Document Type

Theses, Ph.D

Rights

Available under a Creative Commons Attribution Non-Commercial Share Alike 4.0 International Licence

Disciplines

Statistics, Probability, Computer Sciences, Electrical and electronic engineering, Energy and fuels

Publication Details

PhD thesis. Technological University Dublin, 2013.

Abstract

The aim of this research was to characterise domestic electricity patterns of use on a diurnal, intra-daily and seasonal basis as a function of customer characteristics. This was done in order to produce a library of representative electricity demand load profiles that are characteristic of how households consume electricity. In so doing, a household’s electricity demand can be completely characterised based solely on their individual customer characteristics.

A number of different approaches were investigated as to their ability to characterise domestic electricity use. A statistical regression approach was evaluated which had the advantage of identifying key dwelling, occupant and appliance characteristics that influence electricity use within the home. An autoregressive Markov chain method was applied which proved to be effective at characterising the magnitude component to electricity use within the home but failed to adequately characterise the temporal properties sufficiently. Further time series techniques were investigated: Fourier transforms, Gaussian processes, Neural networks, Fuzzy logic, and Wavelets, with the former two being evaluated fully. Each method provided disparate results but proved to be complimentary to each other in terms of their ability to characterise different patterns of electricity use. Both approaches were able to sufficiently characterise the temporal characteristics satisfactorily, however, were unable to adequately associate customer characteristics to the load profile shape.

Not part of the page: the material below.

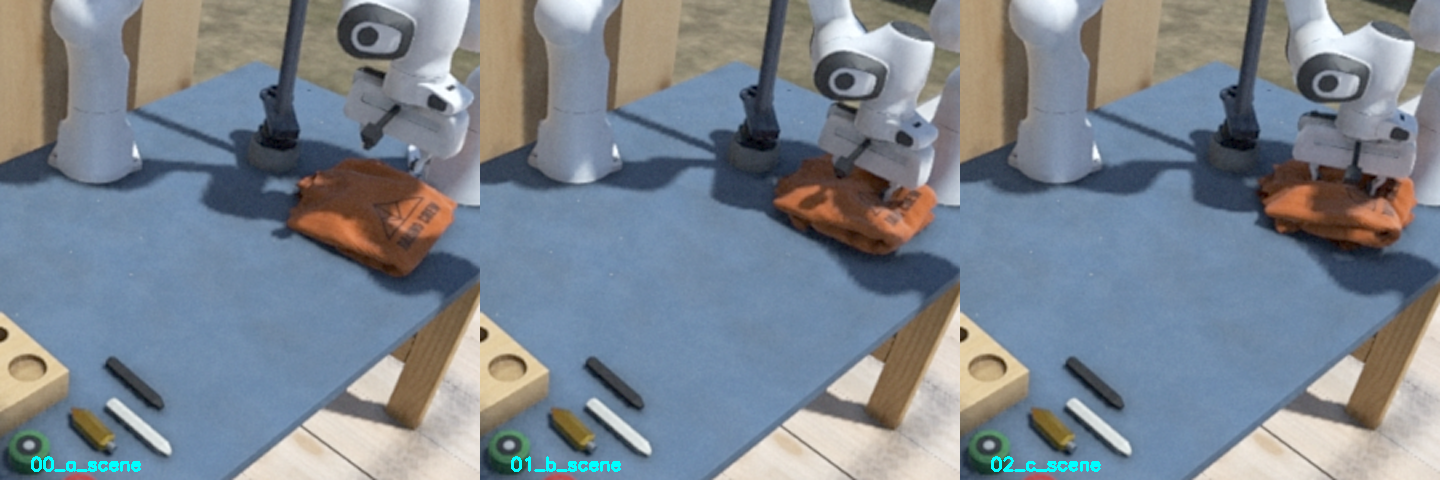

Finally clustering based approaches such as: k-means, k-medoid and Self Organising Maps (SOM) were investigated. SOM showed the greatest potential and when combined with statistical and regression techniques proved to be an effective way to completely characterise electricity use within the home and their associated customer characteristics. A library of domestic electricity demand load profiles representing common patterns of electricity use on a diurnal, intra-daily and seasonal basis within the home in Ireland and their associated household characteristics are then finally presented.